Extrait d'un dossier publié dans L'Arche n°513, novembre 2000

Israël, éternel coupable ?

L'histoire derrière la photo


Le samedi 30 septembre, le quotidien Libération faisait sa " une " sur une photo représentant un jeune homme manifestement blessé, couvert de sang ; au-dessus de lui, un homme casqué brandit une matraque d'un air menaçant. Légende : " Vendredi sur l'esplanade des Mosquées, un soldat israélien et un manifestant palestinien blessé. " La photo avait été diffusée par l'agence Associated Press (AP). Elle paraissait le même jour dans plusieurs autres journaux, dont le New York Times.
C
'est précisément en lisant le New York Times que Aaron Grossman, un médecin habitant Chicago, découvrit la photo. Le lundi 2 octobre, Aaron Grossman adressait au journal la lettre suivante : " Je vous écris au sujet de votre photo du soldat israélien et du Palestinien sur le mont du Temple. Ce Palestinien est en fait mon fils, Tuvia Grossman, un étudiant juif de Chicago. " M. Grossman ajoutait que cette photo ne pouvait avoir été prise sur le mont du Temple, parce qu'on voit à l'arrière-plan les inscriptions hébraïques d'une station-service (ce détail n'apparaît pas sur la photo de Libération, qui a été recadrée ; mais l'original de la photo se trouvait au journal, qui aurait pu faire de lui-même la remarque).
L'agence AP envoya un rectificatif à tous ses clients, et peu après Libération informait ses lecteurs de l'erreur dans la légende. Point à la ligne. Il y avait pourtant matière à réflexion sur la fiabilité des sources, sur la valeur attachée à l'image, etc. Ce sera pour une autre fois. Entre-temps, les lecteurs ont été choqués par la violence de la photo, qu'ils ont naturellement associée aux " méchants " Israéliens. Combien auront, par la suite, remarqué le rectificatif ? Cinq pour cent, tout au plus.
Entre-temps, les lecteurs ont été choqués par la violence de la photo, qu'ils ont naturellement associée aux " méchants " Israéliens.
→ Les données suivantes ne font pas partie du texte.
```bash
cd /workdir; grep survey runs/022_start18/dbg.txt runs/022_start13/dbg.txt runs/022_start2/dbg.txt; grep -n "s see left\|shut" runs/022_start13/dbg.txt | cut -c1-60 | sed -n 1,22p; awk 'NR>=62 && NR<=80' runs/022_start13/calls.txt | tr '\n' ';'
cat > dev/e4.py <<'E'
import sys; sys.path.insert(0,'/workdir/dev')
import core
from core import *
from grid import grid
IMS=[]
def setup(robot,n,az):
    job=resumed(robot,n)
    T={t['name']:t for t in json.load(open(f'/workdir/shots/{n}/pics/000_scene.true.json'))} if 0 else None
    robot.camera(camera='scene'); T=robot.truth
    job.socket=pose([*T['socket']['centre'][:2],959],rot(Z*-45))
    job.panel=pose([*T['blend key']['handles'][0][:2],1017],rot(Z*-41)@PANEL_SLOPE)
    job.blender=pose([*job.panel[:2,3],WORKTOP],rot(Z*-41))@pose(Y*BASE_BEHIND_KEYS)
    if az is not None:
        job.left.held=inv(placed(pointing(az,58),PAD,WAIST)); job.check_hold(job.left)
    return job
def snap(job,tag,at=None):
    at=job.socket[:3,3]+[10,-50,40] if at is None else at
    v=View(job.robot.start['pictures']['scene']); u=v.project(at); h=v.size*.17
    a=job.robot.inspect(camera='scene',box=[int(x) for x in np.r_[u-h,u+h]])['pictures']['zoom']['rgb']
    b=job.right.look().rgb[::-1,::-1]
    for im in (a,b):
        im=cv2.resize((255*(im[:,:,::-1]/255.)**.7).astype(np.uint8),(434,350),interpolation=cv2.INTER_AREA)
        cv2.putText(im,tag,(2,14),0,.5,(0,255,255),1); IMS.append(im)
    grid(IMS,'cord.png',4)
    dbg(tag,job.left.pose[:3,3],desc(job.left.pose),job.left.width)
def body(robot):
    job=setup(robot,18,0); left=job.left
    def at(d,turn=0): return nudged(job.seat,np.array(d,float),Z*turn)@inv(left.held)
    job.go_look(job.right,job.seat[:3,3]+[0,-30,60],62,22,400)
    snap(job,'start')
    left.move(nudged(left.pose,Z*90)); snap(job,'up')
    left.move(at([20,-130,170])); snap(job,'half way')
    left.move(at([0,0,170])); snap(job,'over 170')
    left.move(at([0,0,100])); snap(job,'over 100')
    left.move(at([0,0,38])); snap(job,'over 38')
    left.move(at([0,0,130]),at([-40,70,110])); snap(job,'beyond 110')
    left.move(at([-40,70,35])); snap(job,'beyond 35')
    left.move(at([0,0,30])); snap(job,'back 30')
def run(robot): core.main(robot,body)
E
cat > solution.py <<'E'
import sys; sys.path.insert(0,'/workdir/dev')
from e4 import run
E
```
Combien auront, par la suite, remarqué le rectificatif ? Cinq pour cent, tout au plus.

TROIS JEUNES JUIFS

On dira que la photo illustrait une information selon laquelle sept Palestiniens avaient été tués, la veille, au cours d'un affrontement avec la police. Palestiniens, et pas Israéliens. Si la photo était inexacte, le message était donc juste. Voire. Car la photo avait aussi son histoire, qui ne fut rapportée ni par Libération ni par les autres médias qui la publièrent. Voici cette histoire, telle qu'elle figurait le 5 octobre sur une dépêche de l'agence… Associated Press.
Ils étaient trois jeunes Juifs américains, qui étudiaient à Jérusalem : Todd Pollock (20 ans, de Norfolk, en Virgine), Andrew Feibusch (18 ans, de Lawrence, dans l'État de New York) et Tuvia Grossman (20 ans, de Chicago). Le vendredi 29 septembre, à deux heures de l'après-midi, ils prirent un taxi pour aller prier au Mur, avant le shabbat. En chemin, des Arabes attaquèrent le taxi à coups de pierres. En quelques instants, toutes les vitres étaient brisées et les trois jeunes gens étaient tirés par la force hors de la voiture et gravement battus par la foule. Tuvia Grossman se souvient que quelqu'un lui tenait la tête, tandis qu'un autre frappait avec une pierre.
Pollock, Feibusch et Grossman parvinrent à se dégager et à s'enfuir. Tuvia Grossman tomba sur un groupe de policiers israéliens, qui tinrent en respect ses assaillants. C'est la scène qui a été immortalisée par le photographe : le jeune Tuvia est assis par terre, la tête en sang, et le policier le protège. (Le jeune homme a été hospitalisé, ainsi qu'un de ses camarades, mais leurs jours ne sont pas en danger.)

FAIRE SIMPLE
Il y a fort à parier que si Libération avait su cette histoire, il n'aurait pas publié la photo, même en page intérieure. Pourquoi ? Parce que cela aurait contraint la rédaction à raconter l'histoire des trois jeunes Juifs. Or, ce jour-là, les victimes étaient arabes, exclusivement. Même sans soupçonner un parti pris anti-israélien, l'impératif journalistique était clair : il fallait faire simple, ne pas " brouiller le message ". Raconter que les tirs israéliens répondaient à des jets de pierres qui visaient non seulement la police elle-même, mais aussi des civils désarmés, c'était compliquer inutilement les choses. Pollock, Feibusch et Grossman étaient de trop dans cette histoire. J. V.